「民衆暴力・一揆・暴動・虐殺の日本近代」藤野裕子著
「民衆暴力・一揆・暴動・虐殺の日本近代」藤野裕子著・中公新書2020年8月発行
著者は東京女子大現代教養学部准教授の歴史学者。
著者は「民衆」という言葉が国家権力に対する反語と使われ、戦争という国家暴力の被害者と見なされることに疑問を持つ。民衆自身が主体的に暴力をふるった近代日本の歴史があったこと明らかにする。その根底の暴力をふるう民衆の論理に迫る。
出発点は江戸時代百姓一揆、これは仁政を求める訴願から幕末の世直し一揆、甲州騒動、武州世直し一揆、新政府反対一揆に繋がる。新政府反対一揆は地租改正反対であったものが、美作一揆のように賤民廃止令に反発、部落民攻撃に変質した。
二つ目は明治の自由民権運動の中で起きた秩父事件。困民党総理・田代英助を中心とした世直し一揆である。西南戦争後の松方デフレによる増税、地租改正による農民困窮から借金棒引きを要求した。
しかし東京鎮台出兵で10日余りで騒動は終息。死刑7名、重罪300名、処罰者約4,000名の結果となった。原因は二宮尊徳的節約を推進、貧困を救済せず、個人の生活態度、自己責任を求めた政府の対応への反乱。
三つ目が明治38年9月5日、日露戦争スポーツマツ条約調印破棄政治集会で起きた日比谷焼き打ち事件。
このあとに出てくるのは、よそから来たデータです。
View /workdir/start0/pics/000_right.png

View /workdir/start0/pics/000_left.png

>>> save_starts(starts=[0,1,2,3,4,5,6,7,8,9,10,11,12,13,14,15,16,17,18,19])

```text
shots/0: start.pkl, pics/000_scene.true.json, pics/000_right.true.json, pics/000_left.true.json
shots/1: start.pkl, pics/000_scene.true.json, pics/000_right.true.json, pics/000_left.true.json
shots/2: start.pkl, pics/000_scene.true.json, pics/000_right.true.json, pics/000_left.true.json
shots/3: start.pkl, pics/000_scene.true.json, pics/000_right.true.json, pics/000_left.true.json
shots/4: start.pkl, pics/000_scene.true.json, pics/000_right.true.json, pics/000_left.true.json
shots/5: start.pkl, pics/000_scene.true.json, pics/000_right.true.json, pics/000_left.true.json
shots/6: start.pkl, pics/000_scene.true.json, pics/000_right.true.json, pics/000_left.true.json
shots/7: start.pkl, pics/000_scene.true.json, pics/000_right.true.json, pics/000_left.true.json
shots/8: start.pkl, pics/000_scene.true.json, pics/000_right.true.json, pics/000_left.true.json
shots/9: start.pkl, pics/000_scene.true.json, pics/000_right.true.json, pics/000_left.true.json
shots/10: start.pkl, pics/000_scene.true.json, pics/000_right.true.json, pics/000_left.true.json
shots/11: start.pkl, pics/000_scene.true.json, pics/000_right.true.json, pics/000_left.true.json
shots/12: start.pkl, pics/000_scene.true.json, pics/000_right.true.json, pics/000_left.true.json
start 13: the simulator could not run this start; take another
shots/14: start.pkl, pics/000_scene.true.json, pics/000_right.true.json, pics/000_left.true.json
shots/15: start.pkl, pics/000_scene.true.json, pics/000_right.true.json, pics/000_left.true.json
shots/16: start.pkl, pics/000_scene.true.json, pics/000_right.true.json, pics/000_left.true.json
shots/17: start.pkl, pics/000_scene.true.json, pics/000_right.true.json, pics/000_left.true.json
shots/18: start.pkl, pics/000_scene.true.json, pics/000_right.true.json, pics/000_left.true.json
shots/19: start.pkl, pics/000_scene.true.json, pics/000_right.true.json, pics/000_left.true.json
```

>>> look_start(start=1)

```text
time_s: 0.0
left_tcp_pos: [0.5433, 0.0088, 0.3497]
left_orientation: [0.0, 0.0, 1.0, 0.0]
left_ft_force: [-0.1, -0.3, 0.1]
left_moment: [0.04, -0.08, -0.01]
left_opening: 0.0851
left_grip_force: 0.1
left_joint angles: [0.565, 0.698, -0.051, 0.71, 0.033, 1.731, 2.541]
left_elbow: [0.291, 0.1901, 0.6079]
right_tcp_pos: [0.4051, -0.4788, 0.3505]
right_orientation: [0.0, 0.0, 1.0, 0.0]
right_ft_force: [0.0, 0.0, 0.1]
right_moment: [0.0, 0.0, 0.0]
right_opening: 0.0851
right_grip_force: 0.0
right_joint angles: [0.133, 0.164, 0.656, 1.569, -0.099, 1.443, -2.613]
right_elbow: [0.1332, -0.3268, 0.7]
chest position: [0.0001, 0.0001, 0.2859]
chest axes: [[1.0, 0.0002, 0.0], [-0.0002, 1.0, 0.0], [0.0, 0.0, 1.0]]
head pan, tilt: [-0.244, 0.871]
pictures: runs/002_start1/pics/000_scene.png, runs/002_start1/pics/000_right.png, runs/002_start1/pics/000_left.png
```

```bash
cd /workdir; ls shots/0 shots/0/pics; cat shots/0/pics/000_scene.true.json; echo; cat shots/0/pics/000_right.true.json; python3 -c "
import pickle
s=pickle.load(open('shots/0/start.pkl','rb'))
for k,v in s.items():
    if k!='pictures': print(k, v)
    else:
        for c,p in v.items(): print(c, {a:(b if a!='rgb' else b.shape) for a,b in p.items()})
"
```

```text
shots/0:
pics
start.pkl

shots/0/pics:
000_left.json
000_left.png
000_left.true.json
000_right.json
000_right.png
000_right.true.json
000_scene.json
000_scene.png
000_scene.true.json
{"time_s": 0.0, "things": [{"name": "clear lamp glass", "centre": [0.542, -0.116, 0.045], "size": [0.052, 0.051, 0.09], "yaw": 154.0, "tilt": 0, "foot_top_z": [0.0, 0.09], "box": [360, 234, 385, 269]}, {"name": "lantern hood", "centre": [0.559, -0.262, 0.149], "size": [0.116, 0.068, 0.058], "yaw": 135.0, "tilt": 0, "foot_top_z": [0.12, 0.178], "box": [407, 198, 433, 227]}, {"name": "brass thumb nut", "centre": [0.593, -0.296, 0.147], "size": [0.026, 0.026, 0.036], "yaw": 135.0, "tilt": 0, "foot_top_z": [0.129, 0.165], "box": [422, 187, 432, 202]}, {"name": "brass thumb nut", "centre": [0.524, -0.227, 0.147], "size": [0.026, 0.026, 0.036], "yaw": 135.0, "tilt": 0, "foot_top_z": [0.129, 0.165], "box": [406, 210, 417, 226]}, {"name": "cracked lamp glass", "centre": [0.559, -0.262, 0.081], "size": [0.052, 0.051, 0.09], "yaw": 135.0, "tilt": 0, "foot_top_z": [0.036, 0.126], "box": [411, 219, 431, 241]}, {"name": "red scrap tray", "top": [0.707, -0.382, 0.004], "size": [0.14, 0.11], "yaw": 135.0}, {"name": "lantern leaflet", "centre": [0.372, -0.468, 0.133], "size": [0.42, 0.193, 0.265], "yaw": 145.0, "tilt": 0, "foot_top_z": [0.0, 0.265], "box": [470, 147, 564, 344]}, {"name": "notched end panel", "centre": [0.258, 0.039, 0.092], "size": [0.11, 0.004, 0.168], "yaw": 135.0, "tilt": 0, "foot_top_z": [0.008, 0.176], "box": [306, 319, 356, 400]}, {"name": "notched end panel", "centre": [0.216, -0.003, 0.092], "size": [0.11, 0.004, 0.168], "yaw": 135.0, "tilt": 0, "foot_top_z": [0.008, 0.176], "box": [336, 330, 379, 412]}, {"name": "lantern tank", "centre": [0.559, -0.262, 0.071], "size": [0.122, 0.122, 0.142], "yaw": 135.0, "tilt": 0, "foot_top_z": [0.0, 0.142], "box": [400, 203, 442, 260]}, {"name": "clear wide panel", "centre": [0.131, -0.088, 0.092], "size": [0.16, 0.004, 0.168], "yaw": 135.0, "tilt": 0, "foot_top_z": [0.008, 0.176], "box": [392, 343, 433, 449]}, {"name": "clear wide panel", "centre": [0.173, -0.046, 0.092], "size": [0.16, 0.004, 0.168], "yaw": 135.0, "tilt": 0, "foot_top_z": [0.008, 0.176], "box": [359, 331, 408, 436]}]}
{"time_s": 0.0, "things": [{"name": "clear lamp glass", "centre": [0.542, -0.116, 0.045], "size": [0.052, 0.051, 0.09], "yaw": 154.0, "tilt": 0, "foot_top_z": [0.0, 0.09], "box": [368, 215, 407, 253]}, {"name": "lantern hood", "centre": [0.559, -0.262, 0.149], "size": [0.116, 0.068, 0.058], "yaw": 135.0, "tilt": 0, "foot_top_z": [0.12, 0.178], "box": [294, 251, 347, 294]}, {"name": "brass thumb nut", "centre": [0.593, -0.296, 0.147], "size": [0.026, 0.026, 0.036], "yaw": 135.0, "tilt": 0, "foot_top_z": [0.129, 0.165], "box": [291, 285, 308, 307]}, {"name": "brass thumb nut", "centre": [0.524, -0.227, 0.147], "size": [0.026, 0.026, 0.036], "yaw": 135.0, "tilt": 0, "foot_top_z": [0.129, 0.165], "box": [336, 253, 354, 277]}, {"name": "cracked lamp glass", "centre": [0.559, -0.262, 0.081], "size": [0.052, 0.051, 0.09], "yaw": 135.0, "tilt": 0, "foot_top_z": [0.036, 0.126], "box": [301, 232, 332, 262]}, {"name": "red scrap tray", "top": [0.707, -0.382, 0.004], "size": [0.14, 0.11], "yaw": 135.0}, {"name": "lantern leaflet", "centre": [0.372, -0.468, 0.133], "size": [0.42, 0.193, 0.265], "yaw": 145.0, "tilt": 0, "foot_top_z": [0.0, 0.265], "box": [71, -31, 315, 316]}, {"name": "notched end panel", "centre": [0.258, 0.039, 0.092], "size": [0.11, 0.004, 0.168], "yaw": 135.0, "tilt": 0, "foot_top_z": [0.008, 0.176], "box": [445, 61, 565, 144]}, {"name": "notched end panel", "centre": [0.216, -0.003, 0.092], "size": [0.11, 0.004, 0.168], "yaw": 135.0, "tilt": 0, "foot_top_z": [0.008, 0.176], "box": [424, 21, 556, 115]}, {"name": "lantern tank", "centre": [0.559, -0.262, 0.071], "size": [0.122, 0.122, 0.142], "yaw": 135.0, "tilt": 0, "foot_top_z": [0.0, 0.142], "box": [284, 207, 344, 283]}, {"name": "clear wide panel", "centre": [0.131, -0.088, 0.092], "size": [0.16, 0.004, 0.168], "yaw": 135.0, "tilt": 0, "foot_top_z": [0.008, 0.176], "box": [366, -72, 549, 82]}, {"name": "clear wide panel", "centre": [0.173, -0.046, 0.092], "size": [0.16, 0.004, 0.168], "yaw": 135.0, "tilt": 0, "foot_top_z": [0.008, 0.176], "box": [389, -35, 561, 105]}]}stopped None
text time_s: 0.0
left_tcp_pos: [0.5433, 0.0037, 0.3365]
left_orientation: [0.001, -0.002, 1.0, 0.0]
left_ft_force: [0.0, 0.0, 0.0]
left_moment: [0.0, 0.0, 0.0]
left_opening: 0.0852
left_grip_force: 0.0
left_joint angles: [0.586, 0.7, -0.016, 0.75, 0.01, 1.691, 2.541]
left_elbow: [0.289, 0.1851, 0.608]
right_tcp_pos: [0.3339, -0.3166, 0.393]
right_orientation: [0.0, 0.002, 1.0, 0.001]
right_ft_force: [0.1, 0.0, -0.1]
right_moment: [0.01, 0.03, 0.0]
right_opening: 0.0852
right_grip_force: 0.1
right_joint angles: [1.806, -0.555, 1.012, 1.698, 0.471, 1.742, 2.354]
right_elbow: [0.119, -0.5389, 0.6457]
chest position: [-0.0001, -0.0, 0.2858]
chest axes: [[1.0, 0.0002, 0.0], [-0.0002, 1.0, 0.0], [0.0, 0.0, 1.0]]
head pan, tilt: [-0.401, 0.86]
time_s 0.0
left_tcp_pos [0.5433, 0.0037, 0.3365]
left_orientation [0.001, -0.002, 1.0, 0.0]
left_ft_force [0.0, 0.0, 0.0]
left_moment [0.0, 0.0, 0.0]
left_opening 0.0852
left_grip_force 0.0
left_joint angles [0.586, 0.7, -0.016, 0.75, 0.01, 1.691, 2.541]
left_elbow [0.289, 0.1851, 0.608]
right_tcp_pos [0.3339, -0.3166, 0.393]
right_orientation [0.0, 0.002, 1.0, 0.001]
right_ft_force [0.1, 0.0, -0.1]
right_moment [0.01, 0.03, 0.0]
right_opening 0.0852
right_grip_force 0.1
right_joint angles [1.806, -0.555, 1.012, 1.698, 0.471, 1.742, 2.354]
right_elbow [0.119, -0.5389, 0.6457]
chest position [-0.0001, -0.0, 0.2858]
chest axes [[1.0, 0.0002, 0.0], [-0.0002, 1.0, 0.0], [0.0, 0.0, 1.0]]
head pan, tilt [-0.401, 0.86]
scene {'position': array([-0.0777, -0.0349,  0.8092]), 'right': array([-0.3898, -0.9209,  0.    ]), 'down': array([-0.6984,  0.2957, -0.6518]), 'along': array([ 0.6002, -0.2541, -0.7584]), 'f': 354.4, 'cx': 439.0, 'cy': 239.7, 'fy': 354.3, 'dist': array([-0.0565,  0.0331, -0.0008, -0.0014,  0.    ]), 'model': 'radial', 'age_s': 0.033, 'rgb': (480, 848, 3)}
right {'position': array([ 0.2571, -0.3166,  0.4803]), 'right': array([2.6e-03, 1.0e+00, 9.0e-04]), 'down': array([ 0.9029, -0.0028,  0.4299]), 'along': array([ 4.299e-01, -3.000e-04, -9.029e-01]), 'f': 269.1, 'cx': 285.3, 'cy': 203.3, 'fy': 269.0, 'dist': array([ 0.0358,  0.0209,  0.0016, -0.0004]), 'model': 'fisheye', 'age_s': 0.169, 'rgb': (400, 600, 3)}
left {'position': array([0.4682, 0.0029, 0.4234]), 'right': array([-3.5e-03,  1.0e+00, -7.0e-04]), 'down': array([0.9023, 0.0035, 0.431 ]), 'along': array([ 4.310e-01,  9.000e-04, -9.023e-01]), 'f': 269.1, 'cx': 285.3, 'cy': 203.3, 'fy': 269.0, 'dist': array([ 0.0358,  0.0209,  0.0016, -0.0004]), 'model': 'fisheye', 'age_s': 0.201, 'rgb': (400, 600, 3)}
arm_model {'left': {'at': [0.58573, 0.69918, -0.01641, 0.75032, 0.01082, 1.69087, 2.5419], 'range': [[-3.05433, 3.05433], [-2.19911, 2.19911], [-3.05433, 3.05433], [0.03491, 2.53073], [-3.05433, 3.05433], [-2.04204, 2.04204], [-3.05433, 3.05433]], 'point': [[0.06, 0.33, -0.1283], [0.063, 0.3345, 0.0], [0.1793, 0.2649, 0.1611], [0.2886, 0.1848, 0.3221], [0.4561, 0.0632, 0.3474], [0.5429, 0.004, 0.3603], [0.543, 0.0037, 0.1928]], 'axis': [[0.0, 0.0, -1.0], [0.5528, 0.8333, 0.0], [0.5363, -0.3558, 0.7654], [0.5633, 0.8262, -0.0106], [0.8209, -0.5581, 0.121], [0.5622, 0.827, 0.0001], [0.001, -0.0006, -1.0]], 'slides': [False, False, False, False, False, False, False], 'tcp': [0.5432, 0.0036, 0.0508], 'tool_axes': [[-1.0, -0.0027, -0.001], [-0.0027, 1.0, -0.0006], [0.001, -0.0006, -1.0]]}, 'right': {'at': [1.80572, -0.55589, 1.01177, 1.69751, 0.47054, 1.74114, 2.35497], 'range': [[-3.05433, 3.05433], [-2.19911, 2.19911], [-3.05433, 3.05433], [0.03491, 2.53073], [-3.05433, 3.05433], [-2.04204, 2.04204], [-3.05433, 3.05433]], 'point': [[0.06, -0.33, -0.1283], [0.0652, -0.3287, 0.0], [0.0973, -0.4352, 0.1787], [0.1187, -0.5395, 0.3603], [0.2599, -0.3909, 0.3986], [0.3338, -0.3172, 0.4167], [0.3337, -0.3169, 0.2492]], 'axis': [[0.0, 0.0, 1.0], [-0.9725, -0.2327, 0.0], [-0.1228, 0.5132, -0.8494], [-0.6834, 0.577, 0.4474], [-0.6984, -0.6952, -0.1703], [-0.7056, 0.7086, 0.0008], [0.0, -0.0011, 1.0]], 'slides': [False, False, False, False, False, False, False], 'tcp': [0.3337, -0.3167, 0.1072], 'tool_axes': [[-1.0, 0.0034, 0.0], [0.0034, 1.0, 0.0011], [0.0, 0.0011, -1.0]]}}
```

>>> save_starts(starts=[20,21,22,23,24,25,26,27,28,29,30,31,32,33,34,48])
この騒動は主催者の意向を無視、民衆の自発的都市暴動である。二晩で警察署、派出所214ケ所が焼失した。
根底に戦争の犠牲に対する賠償金の少なさ、厭戦気分がある。戦争遂行の国家、国民を一体化させたメディア報道、提灯行列で生まれたナショナリズムが騒動を加速させた。騒動の主体は重工業化した都市労働者、商工者の雇人・職人。政治の思想性でなく、都市エネルギーによる新しい民衆暴力である。
騒動の教訓から国家は青年団、在郷軍人会による自警団を創設した。即ち民衆の警察化である。この自警団の創設・民衆の警察化が四つ目の関東大震災朝鮮人虐殺に繋がる。
虐殺は震災当日、荒川四ツ木橋で始まり、墨田区から千葉、埼玉まで拡大。正確に殺害された人数は不明、吉野作造の調査では2,613人、朝鮮同胞慰問団調査では6,661人と言われる。国家、公権力側が虐殺に積極対応したこと。厳戒令は自警団による殺害を容認する効果を生じさせた。
民衆暴力は国家に抵抗する暴力行使もある。しかし民衆が被差別部落民などを抑圧する暴力行使もある。この二面性を知るべきだ。
民衆暴力はその時期の政治、社会の権力関係を反映する。同時に民衆内部の権力関係も反映される。単なるユートピア的世直し願望を民衆暴力とみるのは一面的過ぎるだろう。抑圧された人々の怒りが抑圧する権力者に対してでなく、より弱く、抑圧される差別対象者に向かう悲劇をどう考えるべきだろうか?